PAIN IS A WARNING. Get your hand off the stove. Go to the ER and get that bloody gash sewed up. This is acute pain, you can see there is something wrong and it tells you you’d better do something pronto.
But what about joint pain in hips and knees that creeps up, goes away, and then creeps up and stays. What to do?
Harvard Health Publishing connected to Harvard Medical School provides on line articles under the heading of HEALTHbeat. It often provides fodder for my blogs as it does this month.
The article titled Exercising with Knee or Hip Pain suggests that if you have knee or hip pain that it may be time to “up your exercise game!” And that it is an effective treatment for knee and hip problems.
It goes on….
”Strong muscles around a damaged knee or hip can help support a joint by taking over some of its responsibilities. For example, your hips will have an easier time supporting your body weight if your quadriceps, gluteals, hamstrings, and abdominal muscles are strong.”

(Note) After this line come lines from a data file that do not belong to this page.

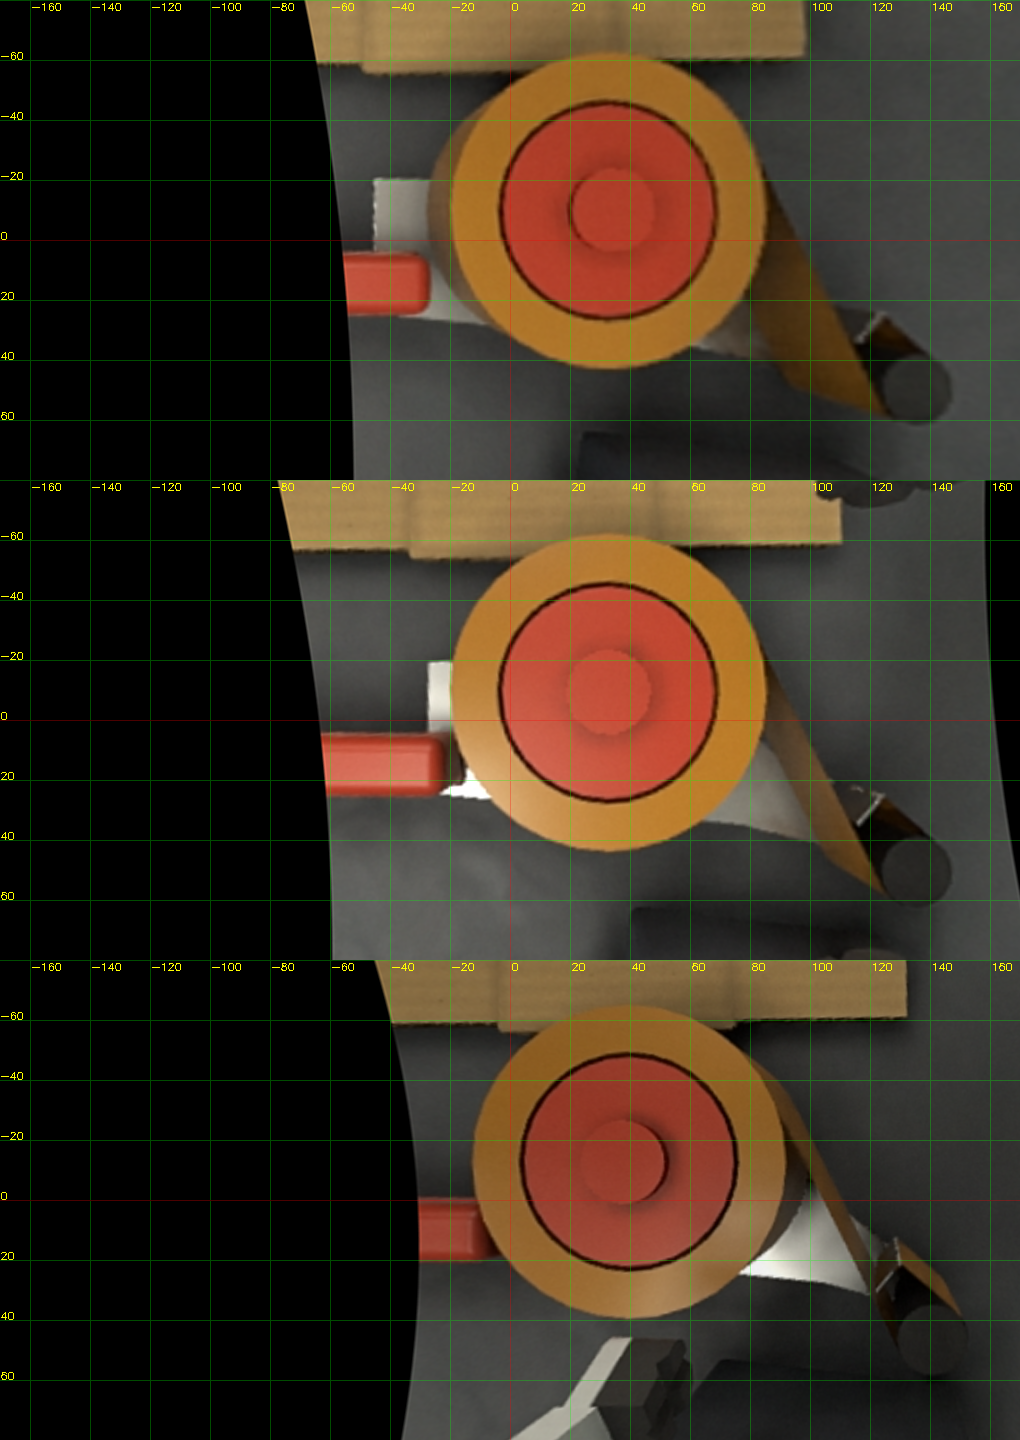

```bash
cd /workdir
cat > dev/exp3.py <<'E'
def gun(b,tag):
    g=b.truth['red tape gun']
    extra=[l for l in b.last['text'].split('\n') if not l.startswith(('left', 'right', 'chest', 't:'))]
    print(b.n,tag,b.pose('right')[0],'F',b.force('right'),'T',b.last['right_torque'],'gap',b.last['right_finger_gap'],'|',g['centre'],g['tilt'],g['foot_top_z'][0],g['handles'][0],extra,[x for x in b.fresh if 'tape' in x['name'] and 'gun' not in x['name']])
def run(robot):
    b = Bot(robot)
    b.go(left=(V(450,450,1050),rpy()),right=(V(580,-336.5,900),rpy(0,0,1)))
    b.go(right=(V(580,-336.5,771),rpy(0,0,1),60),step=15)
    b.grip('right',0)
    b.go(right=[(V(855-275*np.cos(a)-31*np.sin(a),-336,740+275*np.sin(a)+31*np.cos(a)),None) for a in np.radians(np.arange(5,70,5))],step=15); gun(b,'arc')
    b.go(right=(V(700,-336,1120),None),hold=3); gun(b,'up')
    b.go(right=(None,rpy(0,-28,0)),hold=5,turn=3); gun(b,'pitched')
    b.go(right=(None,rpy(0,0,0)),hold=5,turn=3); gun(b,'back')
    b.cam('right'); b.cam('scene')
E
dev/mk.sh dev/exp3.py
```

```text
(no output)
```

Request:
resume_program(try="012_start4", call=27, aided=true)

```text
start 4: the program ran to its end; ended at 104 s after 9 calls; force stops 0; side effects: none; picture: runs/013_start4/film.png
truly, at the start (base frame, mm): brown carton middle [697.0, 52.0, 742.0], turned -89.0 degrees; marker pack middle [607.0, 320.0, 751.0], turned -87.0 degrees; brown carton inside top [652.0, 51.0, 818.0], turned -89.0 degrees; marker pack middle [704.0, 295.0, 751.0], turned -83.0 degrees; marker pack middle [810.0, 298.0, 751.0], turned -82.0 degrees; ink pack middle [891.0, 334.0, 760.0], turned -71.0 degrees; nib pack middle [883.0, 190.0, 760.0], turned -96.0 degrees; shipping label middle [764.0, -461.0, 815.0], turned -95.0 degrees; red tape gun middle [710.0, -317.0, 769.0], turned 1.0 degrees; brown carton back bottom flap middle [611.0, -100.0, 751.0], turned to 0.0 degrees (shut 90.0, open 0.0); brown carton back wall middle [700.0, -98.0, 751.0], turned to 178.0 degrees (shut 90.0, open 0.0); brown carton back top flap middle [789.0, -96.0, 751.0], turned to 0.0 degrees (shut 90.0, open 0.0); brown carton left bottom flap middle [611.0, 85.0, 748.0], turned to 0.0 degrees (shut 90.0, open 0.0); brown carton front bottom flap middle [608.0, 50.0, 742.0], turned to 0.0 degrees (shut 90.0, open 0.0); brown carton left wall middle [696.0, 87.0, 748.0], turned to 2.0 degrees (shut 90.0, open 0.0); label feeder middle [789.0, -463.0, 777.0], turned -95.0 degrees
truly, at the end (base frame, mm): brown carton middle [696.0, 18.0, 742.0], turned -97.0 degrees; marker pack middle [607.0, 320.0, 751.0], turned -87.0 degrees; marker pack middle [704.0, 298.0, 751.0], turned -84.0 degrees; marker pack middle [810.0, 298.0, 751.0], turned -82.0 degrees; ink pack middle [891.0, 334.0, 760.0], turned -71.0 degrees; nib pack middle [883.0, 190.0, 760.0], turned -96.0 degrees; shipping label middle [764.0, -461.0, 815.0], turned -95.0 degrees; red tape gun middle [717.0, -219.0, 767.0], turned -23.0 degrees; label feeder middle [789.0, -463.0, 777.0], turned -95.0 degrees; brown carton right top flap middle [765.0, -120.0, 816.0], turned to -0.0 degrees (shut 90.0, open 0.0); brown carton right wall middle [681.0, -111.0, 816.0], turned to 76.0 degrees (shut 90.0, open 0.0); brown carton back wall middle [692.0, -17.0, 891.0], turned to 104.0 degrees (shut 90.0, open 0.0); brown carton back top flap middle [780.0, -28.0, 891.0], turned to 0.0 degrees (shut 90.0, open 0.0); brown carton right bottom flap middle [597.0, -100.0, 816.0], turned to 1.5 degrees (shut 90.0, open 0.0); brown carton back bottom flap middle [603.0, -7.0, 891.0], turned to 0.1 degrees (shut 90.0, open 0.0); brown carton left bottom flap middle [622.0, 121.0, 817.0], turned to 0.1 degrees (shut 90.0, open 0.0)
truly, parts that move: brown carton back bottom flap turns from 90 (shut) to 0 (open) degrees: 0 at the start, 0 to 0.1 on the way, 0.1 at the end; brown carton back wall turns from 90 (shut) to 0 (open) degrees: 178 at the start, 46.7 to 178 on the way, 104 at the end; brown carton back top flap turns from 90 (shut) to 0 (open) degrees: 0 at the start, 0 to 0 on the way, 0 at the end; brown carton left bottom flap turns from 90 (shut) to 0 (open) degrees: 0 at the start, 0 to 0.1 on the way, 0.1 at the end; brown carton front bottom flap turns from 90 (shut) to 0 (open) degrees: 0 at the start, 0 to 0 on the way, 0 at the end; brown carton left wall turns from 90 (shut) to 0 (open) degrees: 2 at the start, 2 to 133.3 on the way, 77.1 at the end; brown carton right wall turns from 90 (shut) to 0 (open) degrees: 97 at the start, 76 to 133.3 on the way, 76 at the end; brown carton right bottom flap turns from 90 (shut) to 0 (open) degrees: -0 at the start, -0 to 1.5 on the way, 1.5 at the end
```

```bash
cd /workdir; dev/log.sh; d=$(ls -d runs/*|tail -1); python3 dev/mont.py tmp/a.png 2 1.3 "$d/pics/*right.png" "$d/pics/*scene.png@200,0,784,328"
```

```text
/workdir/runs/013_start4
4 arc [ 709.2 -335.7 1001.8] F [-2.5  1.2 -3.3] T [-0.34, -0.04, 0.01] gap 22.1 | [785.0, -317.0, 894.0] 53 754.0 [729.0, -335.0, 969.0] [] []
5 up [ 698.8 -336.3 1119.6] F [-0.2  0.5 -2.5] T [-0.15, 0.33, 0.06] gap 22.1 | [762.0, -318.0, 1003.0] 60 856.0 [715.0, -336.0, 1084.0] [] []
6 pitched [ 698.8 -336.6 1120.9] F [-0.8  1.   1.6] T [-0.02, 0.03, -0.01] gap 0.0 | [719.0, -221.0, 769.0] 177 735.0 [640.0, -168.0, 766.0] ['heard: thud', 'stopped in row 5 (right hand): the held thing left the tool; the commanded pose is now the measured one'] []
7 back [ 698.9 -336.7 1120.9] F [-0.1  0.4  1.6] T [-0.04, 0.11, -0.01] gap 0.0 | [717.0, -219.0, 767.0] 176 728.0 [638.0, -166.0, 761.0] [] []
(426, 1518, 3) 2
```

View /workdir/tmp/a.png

“Strong quadriceps and hamstrings can take over much of the shock-absorbing role usually played by the meniscus or cartilage in the knee. The proper balance of strength in the muscles can hold the joint in the most functional and least painful position. With any knee or hip problem, the first muscles to lose strength are the largest antigravity muscles—the quadriceps and gluteals—so an exercise plan for any injury is likely to focus on these.”
“Muscles work in pairs: one contracts while the opposing one relaxes. For example, when you straighten your knee, your quadriceps on the front of your thigh contracts, and the hamstrings on the back relax. Imbalances in the function of paired muscles can cause joint problems and invite injury.”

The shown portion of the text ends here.